In regards to extending the lock period to 62 days, it is personally the first time that I am hearing about such. I did look up a domain that landed today at Epik, and the release date of the lock is 2022-01-13 which is in fact 60 days from today (UTC).

Although I do not quite know how the calculation is made in terms of code (days vs hours), I could picture that there can be some confusion when it comes to different timezones, though if that's the case, it wouldn't be by 2 days, at max, by a couple of hours (that could eventually mean 1 "day").

Lastly, if both the buyer and the seller have gone through KYC AND/OR are at least established Epik customers, the decision to waive the lock may be easier.

I understand where you guys are coming from but I don't buy the argument. Other registrars allow it so it just comes down to epiks risk assessment. I get it, small time registrar, can't take much risk.

That being said. Just for info, I can't even be bothered anymore to get my own issue fixed at this point. Have always been using Cc & PP in my own name. Fully ID verified by your team (which I regret given recent events).

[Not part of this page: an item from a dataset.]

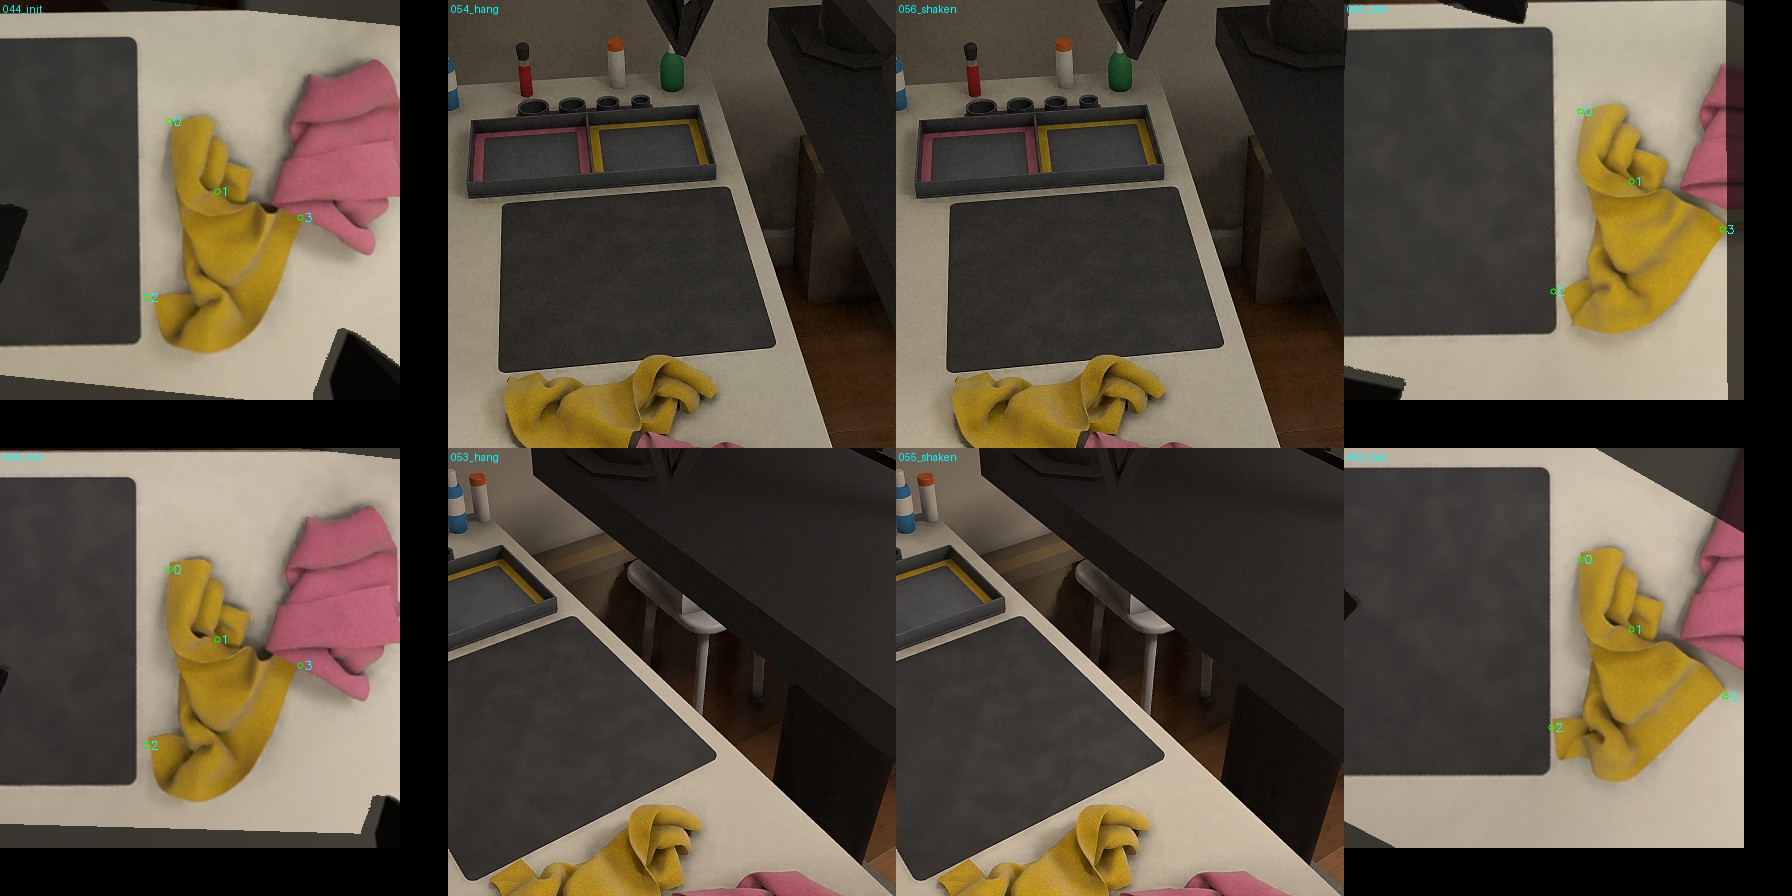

Epik has been positioning themselves as a domainer friendly registrar over the years, you have huge domainer portfolios under management. I'm quite disappointed that the one registrar I tried to build a personal relationship with turned into... The likes of netsol.

As for the 60 days... I noticed it's being discussed a lot on NP by highly trusted and experienced domainers/members. Might be worth it to lurk a bit over there.

Edit: don't take the complaint personally. You're just doing your job, can't change the direction the company is heading in. Appreciate you taking the time to engage!